The prevailing theory at the time was that light was a wave. And if that were the case, then increasing the intensity of light should produce more electricity. But that’s not what happened. Even weak light could loosen electrons from their orbit. Einstein’s genius and insight was in postulating that light wasn’t only a wave; it was also a particle. And these particles, or photons, acted like an eight ball in pool: if you had enough of them—that is, if there was a high enough frequency rather than intensity—they could knock an electron out of an atom’s orbit and into space. At any given moment, there are a lot of photons hitting Earth. To get a sense of how many, consider that on a clear day a square metre of the planet’s surface receives about one thousand watts of solar energy. Now, consider that Earth’s area is over five hundred trillion square metres. There is plenty of solar power to go around.
The sol
ar panels we use today are the direct result of Einstein’s Nobel Prize–winning discovery. Photovoltaic cells use particles of light to knock electrons free from atoms to create an electric current. But here the electrons don’t bounce out into their surroundings, they are kept inside of the semiconductor material. The current can then be used for power. As solar cells increase in efficiency and drop in price, they, along with lithium batteries to store the energy, are our greatest hope for humanity transitioning to non-polluting energy.

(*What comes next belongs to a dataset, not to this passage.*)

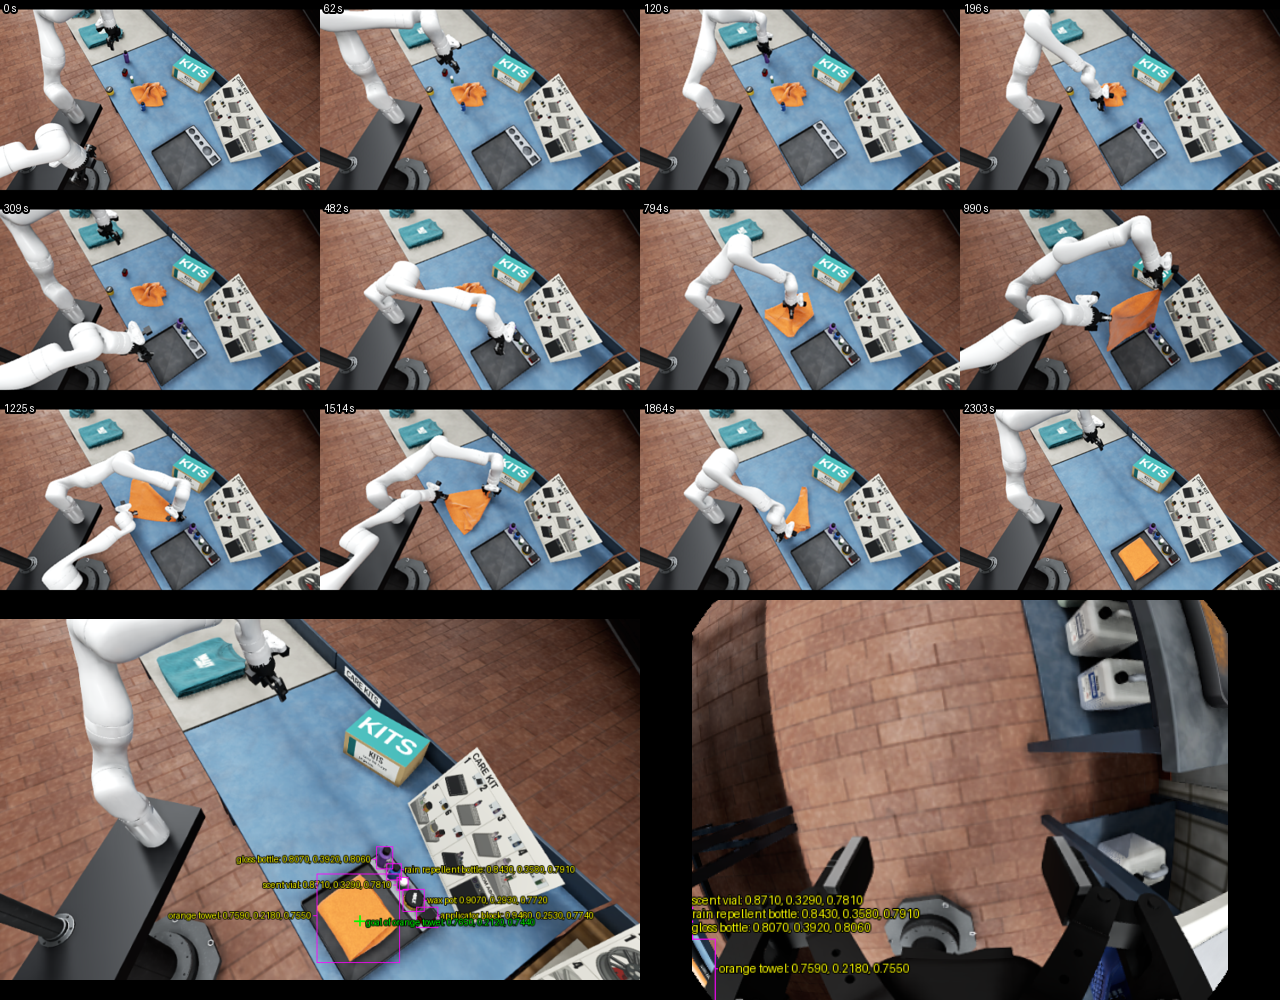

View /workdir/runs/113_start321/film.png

Demand for solar energy is soaring and installations have jumped by 50 percent worldwide. While this is very promising, solar, for now at least, still only powers a minuscule amount of energy for the grid. According to The Guardian newspaper, even in Europe, where solar power is most prevalent, it provides only 4 percent of electricity. The problem is that the sun can’t be counted upon to be shine when everyone gets up to plug in their kettles. In fact, the sun shines when we tend to need it least. Particularly in northern climates, and particularly in winter, peak demand occurs when it is dark. Until we have batteries that can store the energy of sunlight—and until governments upgrade the grid (which was designed as a one-way system from power plants to homes) to a decentralized system that functions just as well with home solar installations feeding back into the grid—most of that clean solar power will continue to reflect back into space.*5
A different way to harness the sun’s power is by tapping into the wind, something people have been doing since the first century AD. The Netherlands, for example, is famous for its windmill technology, and by 1850 there were over ten thousand windmills dotting the Dutch countryside. As the sun heats Earth’s surface, it creates warm air, which rises and leaves an area of low pressure. As a part of nature’s balancing act, this causes other air molecules to rush in from cooler high-pressure areas. This swirling interaction is the invisible force of the wind. Windmills harness this power as it sweeps by, and the modern wind turbine can convert it to electricity.